Dunque per un bambino piccolo, “il signore che viene a trovarlo due pomeriggi a settimana” viene considerato spesso un estraneo.
Nei ragazzi più grandi, viceversa, il rifiuto deriva anche dalla stanchezza dei continui spostamenti imposti che, in un adolescente, il quale scopre altri interessi, creano soltanto fastidio.
D’altra parte come sanno i magistrati, una volta che si è raggiunta l’età adolescenziale, non c’è giudice o provvedimento esecutivo che possa imporsi su un ragazzo o su una ragazza che decida diversamente.
L’INCOERCIBILITA’ NEL DIRITTO DI VISITA
Nell’attività professionale mi è capitato di vedere situazioni anche gravi di giovani che, ricordando le violenze paterne o atteggiamenti prevaricatori decidono di soprassedere ad ogni forma di contatto con il padre, ragazzini che pur essendo stati prosciolti i padri da accuse infamanti, tuttavia troncavano i rapporti definitivamente, ma anche ragazzini che fuggivano da casa per sottrarsi ai provvedimenti del giudice o ponevano in essere atteggiamenti che evidenziano gravi disturbi della personalità.

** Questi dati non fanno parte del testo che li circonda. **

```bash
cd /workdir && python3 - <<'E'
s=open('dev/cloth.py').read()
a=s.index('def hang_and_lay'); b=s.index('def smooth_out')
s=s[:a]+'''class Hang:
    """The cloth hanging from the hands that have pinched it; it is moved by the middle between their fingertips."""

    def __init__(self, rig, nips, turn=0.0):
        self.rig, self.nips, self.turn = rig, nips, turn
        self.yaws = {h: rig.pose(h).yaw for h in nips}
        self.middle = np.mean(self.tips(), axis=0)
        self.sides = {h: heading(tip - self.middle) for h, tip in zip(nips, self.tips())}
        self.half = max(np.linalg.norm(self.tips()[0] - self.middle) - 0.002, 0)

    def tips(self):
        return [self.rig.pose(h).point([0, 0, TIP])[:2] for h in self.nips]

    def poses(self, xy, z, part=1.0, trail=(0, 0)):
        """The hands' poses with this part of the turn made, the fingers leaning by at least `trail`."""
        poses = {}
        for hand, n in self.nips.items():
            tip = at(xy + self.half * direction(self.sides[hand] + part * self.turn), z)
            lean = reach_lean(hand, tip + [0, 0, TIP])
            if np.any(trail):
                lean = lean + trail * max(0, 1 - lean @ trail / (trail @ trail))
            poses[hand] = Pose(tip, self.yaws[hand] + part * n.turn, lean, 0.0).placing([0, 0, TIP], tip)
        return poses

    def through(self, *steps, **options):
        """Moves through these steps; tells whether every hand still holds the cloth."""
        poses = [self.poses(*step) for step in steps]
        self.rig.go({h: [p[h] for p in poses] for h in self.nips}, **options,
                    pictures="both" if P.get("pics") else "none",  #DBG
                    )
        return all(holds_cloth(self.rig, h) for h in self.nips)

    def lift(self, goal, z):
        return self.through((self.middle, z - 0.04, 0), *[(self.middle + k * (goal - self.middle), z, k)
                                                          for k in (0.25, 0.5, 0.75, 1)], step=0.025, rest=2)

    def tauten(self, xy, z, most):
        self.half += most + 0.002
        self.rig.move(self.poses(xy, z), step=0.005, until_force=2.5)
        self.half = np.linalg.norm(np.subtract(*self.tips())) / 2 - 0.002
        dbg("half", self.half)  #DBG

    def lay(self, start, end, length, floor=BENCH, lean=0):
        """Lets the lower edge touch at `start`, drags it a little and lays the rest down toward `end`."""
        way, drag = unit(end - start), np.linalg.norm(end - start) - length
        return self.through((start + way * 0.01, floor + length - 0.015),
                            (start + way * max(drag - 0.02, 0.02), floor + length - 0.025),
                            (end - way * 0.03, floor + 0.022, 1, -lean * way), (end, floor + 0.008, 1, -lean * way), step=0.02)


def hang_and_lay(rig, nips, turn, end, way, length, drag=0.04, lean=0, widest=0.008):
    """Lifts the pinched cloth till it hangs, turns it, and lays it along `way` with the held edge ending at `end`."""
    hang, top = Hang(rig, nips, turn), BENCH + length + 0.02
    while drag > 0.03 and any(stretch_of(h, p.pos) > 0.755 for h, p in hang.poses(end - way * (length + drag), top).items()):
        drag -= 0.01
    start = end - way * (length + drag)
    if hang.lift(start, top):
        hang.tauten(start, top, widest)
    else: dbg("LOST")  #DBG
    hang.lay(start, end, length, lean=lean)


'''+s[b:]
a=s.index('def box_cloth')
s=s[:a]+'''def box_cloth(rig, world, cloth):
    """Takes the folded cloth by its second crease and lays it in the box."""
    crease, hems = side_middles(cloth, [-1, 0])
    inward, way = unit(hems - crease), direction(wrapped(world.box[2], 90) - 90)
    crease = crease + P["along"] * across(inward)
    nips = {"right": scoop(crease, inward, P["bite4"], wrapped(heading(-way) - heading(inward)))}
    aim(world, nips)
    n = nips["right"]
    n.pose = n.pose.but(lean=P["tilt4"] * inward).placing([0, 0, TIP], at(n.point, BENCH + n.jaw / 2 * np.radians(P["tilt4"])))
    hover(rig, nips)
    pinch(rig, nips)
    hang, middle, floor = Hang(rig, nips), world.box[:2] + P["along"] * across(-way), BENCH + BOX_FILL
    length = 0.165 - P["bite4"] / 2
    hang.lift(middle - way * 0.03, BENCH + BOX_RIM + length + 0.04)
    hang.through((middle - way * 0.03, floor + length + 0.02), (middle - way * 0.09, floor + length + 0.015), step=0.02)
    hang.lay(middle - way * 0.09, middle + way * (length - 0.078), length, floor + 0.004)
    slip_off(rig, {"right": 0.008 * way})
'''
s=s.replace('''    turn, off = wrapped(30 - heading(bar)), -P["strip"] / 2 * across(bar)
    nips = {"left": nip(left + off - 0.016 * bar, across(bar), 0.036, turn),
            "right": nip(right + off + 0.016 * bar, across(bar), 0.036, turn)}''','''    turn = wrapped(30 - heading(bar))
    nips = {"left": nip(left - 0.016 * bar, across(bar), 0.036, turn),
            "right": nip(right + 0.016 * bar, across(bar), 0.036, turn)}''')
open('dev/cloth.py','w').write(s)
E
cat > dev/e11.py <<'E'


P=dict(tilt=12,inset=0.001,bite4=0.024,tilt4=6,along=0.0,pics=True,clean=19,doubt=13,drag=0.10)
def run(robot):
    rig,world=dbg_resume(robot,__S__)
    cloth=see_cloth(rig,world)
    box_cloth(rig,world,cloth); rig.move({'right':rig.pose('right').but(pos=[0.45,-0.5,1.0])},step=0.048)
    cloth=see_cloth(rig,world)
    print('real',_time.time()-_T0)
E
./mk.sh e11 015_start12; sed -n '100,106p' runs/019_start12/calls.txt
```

L’esperienza mi ha insegnato che in simili casi insistere con un provvedimento giudiziario o con continui incontri, con la mediazione familiare o ancora con gli assistenti sociali, diventa deleterio, essendo più logico rimettersi al rispetto dovuto al giovane senza contrastare i desideri del ragazzo o della ragazza, sperando che con la crescita vengano ripresi i contatti troncati.
I DANNI PROVOCATI DAI SERVIZI SOCIALI
L’intervento dei Servizi Sociali richiesti dal magistrato è certamente utile per rendere ai giudici un quadro di insieme della situazione, dato il modesto tempo che ciascun giudice può dedicare ai singoli casi.
Tuttavia, come detto, talvolta i rapporti di tali organi appaiono tendenziosi e falsano la reale situazione in essere, creando danni non indifferenti dal momento che il Tribunale spesso basa le proprie decisioni proprio su tali rapporti.
In tal senso ricordiamo che la Corte di Cassazione di recente con la sentenza del 21.02.2014 n. 4176 in un ricorso promosso dalla moglie, la quale si era vista comminare l’ammonimento e poi la sanzione pecuniaria di 2.500 euro per avere impedito l’esercizio di visita al minore, rigettava il ricorso della donna condannandola per di più anche alle spese di lite, proprio sulla base dei rapporti degli assistenti sociali.
La questione in diritto sollevata dalla madre era quella della cattiva interpretazione da parte dei Servizi Sociali della situazione de quo e di una cattiva descrizione degli eventi al Tribunale per i Minorenni, costituendo la madre l’unico punto di riferimento per i minori nel rapporto con un padre irresponsabile e artefice di comportamenti delittuosi, (fatti minimizzati a dire della ricorrente da parte dei servizi).
La Cassazione riteneva che l’ammonimento in sé per sé non fosse ricorribile alla Corte Suprema, attesa la natura meramente esortativa della misura e la mancanza di decisorietà.
Per quanto invece riguardava la condanna alla sanzione economica, veniva rigettato il ricorso, in quanto questo era volto a richiedere un non consentito riesame nel merito delle risultanze probatorie, ed in particolare delle univoche conclusioni delle indagini tecniche e della relazione dei Servizi Sociali, non potendo la Corte Suprema entrare nel merito della questione.